En Entrevistas

Iniciar una empresa como la que ha creado Juan Carlos Borraz requiere tener mucha energía, ser creativo, saber improvisar, ser un buen comunicador, organizado, arriesgar y como él bien añade, “ser constante, ya que sin constancia ningún otro valor tendría sentido”.
Borraz trabajaba de mando intermedio como responsable de logística en el Grupo cervecero Ambar, como soporte de operaciones logísticas en varias delegaciones como Huesca, Barbastro, Ejea, Madrid o Logroño. “Tras 10 años en el grupo, donde estuve muy a gusto, yo quería probar ¡al menos una vez en la vida! a tener mi negocio. Entendí que había llegado mi momento, por lo que decidí poner punto y final a esta etapa de mi vida en octubre de 2017”, y sin olvidar esta experiencia, de donde ha conseguido grandes amigos, apostó por emprender en su localidad natal, Lanaja.

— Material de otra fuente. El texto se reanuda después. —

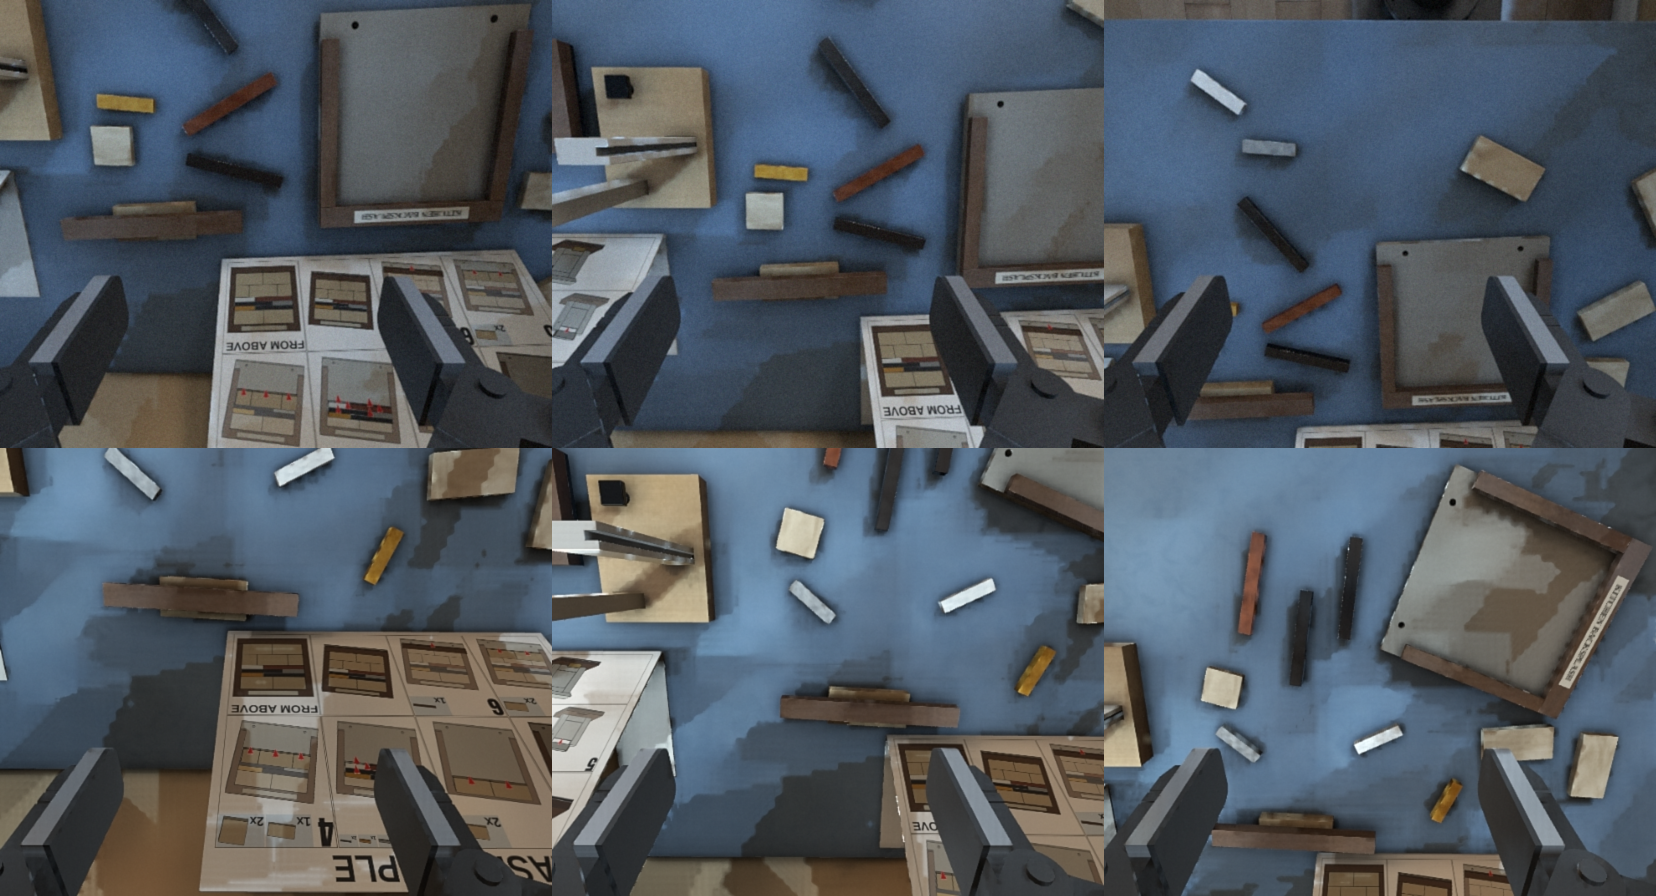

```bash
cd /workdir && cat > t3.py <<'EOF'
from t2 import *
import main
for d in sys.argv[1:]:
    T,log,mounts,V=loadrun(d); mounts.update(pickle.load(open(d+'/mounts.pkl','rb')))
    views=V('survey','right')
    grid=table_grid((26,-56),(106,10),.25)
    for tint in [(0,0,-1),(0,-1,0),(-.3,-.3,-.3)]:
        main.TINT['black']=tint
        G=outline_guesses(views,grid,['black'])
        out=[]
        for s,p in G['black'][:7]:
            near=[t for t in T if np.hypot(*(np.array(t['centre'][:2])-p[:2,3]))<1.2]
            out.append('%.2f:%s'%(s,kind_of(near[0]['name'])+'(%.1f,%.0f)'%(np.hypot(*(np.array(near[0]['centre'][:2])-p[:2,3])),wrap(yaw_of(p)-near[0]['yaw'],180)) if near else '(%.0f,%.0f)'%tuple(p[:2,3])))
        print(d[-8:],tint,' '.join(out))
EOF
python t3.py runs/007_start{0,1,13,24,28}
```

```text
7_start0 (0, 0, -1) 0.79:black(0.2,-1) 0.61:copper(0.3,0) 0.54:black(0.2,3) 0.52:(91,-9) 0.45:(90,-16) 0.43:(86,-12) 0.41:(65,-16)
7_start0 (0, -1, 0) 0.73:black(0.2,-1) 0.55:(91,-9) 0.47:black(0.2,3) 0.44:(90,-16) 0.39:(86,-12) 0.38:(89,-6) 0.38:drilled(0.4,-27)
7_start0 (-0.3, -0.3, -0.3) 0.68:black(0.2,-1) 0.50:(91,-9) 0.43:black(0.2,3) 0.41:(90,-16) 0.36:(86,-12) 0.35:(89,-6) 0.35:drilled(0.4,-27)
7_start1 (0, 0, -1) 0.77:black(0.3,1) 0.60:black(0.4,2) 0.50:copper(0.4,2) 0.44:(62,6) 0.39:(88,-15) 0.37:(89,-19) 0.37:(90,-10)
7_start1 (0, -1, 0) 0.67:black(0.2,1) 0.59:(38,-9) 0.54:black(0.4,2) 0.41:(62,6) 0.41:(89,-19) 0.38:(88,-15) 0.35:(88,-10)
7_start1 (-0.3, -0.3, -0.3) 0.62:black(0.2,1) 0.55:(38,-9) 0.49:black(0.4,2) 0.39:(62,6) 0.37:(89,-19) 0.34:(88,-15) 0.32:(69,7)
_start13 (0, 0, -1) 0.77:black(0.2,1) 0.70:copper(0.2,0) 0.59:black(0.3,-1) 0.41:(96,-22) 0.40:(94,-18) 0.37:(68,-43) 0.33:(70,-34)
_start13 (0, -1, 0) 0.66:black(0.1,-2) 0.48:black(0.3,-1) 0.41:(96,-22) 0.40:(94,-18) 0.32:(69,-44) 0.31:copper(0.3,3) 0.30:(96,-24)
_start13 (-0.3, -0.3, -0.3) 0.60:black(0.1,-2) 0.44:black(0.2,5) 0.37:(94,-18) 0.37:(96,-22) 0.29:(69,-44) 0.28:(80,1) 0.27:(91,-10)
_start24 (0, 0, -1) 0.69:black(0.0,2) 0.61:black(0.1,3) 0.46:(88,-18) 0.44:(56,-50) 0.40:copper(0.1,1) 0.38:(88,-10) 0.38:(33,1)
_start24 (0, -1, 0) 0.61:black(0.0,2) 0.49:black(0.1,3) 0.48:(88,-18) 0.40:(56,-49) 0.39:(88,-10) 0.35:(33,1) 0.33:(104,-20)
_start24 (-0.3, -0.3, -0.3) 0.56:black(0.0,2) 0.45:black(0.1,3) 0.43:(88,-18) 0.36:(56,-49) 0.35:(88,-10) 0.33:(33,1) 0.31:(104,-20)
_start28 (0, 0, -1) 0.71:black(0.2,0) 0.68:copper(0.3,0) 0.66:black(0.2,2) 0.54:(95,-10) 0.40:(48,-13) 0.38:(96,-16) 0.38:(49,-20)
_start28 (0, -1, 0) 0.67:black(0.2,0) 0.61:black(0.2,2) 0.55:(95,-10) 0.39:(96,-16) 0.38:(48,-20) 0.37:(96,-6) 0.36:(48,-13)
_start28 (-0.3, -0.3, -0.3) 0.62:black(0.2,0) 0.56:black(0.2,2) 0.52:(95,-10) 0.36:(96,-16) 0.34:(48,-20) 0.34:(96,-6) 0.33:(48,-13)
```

“Soy de la opinión que todo el mundo tenemos el espíritu emprendedor dentro. ¿A quién no se le ha ocurrido alguna vez una idea de negocio? A partir de ahí más que el espíritu emprendedor yo lo definiría como el miedo o no miedo, las ganas o no ganas, el momento o no momento, es decir se tienen que dar muchas circunstancias para emprender”, explica el joven monegrino heredero de los genes de su padre, el querido y apreciado Armando Borraz. “En mi caso personal, mi padre fue una persona con pocos miedos y gran espíritu emprendedor. Estuvo al frente de varios negocios, casi todos relacionados con la construcción, hasta que decidió abandonar esta faceta y pasar al mundo de la política. Por ello, puedo decir que yo igual sí que tengo sangre emprendedora”.
Desde esta perspectiva acaba de nacer Monegros Aventura Rural, una oferta turística de alojamiento, ocio y gastronomía en la localidad de Lanaja. “Alojamiento puesto que dispongo de una casa de turismo rural en el núcleo urbano, de ocio y gastronomía, debido a la existencia de un complejo de ocio ubicado a menos de 4 km del pueblo, a los pies de la sierra de Alcubierre la cual nos aporta la calma que no disponemos en la urbanización y unos atardeceres fabulosos” y donde han creado un espacio con dos campos de paintball, un campo de fútbol sala de césped natural para practicar bubble soccer, “y una pista de obstáculos mas o menos similar a las antiguas de la mili” y para completar la oferta se ha construido un asador con capacidad para unas 50 personas donde poder degustar los productos típicos de la zona a la brasa.
A la Casa Rural le ha puesto el nombre de ‘La Sardiruela’, “es como se denomina el paraje donde está ubicado el complejo de ocio (dentro de una finca familiar que existía allí), pero sobre todo es en recuerdo de mi padre puesto que él amaba esa tierra donde disfrutaba con su pequeña viña que por supuesto he mantenido dentro del complejo”.
Cuando le preguntamos qué diferencia Monegros Aventura Rural de otros espacios similares en la zona, Borraz manifiesta que además de complementario es distinto, “la existencia de dos actividades que no tiene ninguno de los otros dos espacios, como son el bubble soccer y la pista americana, así como el asador que es único en la zona sobre todo por la ubicación alejado de un núcleo urbano”.
Bajo la filosofía de que “el éxito reside en la satisfacción del cliente, he montado un negocio para que la gente disfrute, por tanto, siempre y cuando el cliente se vaya satisfecho creo que habrá sido un éxito”.
El joven emprendedor agradece desde estas líneas a todos los que han ayudado a construir este sueño, “gracias a mi madre, que me ayuda en todo lo que le pido y al ser madre en un poquito más, a mi hermana, que siempre comprende las cosas y apoya, a mi familia de Alcubierre por el incansable trabajo que han hecho o a mi tío Paco, que me ha hecho todos los favores que le he así como a mis amigos que me han ayudado siempre y cuando han podido”. Destacando un agradecimiento especial a su esposa: “Lidia, mi mujer, que es la que me ha tenido que sufrir durante este tiempo, la que me ha sosegado en momentos de nervios, la que me ha apoyado en esos momentos de dudas, la que me ha calmado en momentos de tensión y la que me ha metido prisa en momentos de relajación”, y por último un emotivo recuerdo, “al pilar fundamental en mi vida y que por desgracia me falta, él fue quien inculco esas ganas de emprender que corrían por mis venas desde hace tiempo. Sé que pensarás que estoy loco, pero bendita locura. Gracias papá”.